The Horn of Africa (HOA), comprising of Djibouti, Eritrea, Ethiopia, Somalia and Sudan is the most conflict-ridden region in the continent. These festering conflicts are underpinned by historical, socio-economic and interlinked factors. These intra-state and inter-state conflicts have over time compounded by a combination of intra-regional and international intervention. Such interventions have been driven by competing national interests, and a host of factors: economic, political, and security, strategic—linked to the war on terror and the international concerns related to acts of piracy off the coast of Somalia.
International intervention in the region has in some regards contributed to the intractability of the conflicts and insecurity in the region. The presence of international actors including the United States, France, and more recently China, as well as the activities of transnational criminal networks call for more scientific and critical studies about the nature of the conflict dynamics and its regional dynamics. These interlinked conflicts and insecurities would definitely require holistic multidimensional approaches and mechanisms, that go beyond the protracted and narrow, fragmented ‘nationalist’ and politicized perspectives that tend to characterize studies on the conflicts in the Horn.

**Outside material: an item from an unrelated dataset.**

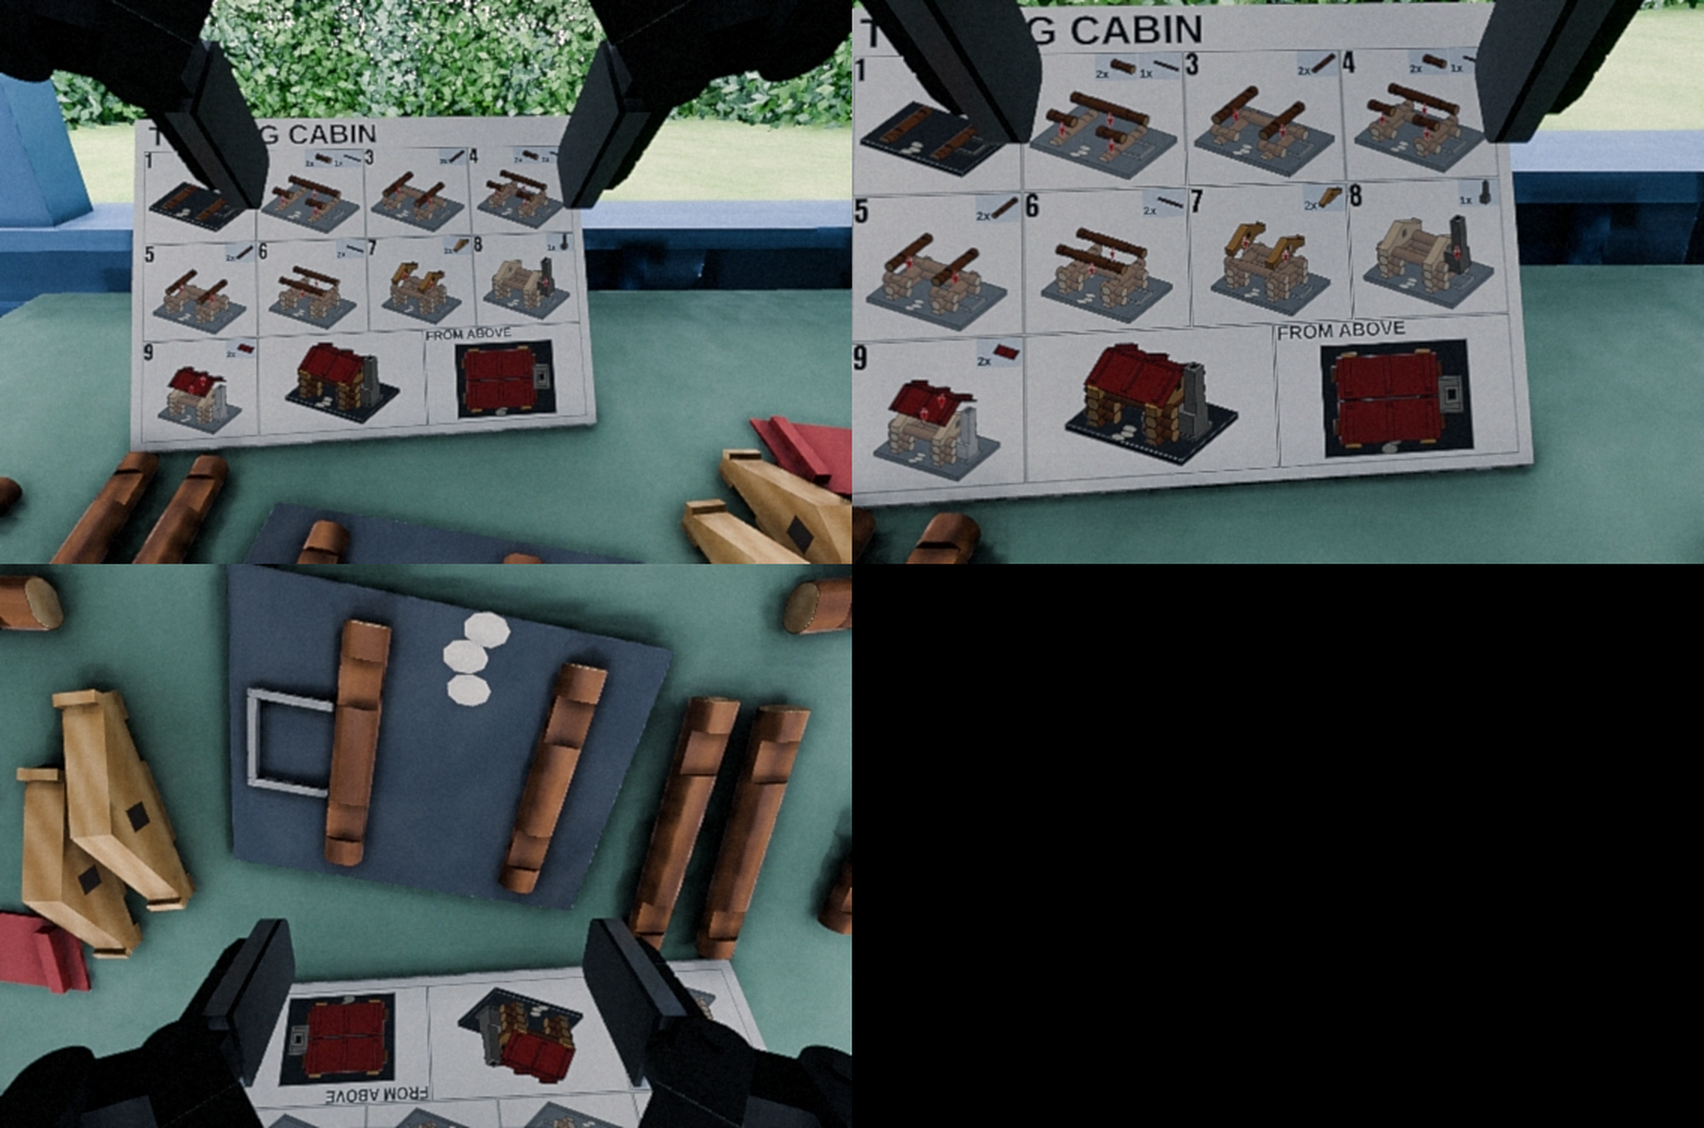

These convoluted problems are also embedded within the precarious project of state building in the HOA. The states in the HOA are defined as either failed or fragile. The modern state is characterised by certain features, notably bureaucratisation, institutionalisation and democratisation which are in dearth in the region. These are interlinked variables that increasingly define modern state building process. The process and evolution of modern state building in HOA could be linked to three factors that are broadly believed to account for the malfunctioning of the state, which in turn may explain the spate of inter-state and intra-state conflicts bedevilling the region.
One of these relate to the legacies of colonial history, the legacies of the Cold War, and internal cleavages and political conflicts. The Sudan, Somalia, Djibouti and Eritrea relate to the first and second, while Ethiopia can be linked to the second and third factors. The alienation of indigenous institutions, authorities and practices, internal contradictions and division as well as external powers have, arguably, affected the states in the region leading to crises, conflicts and instability.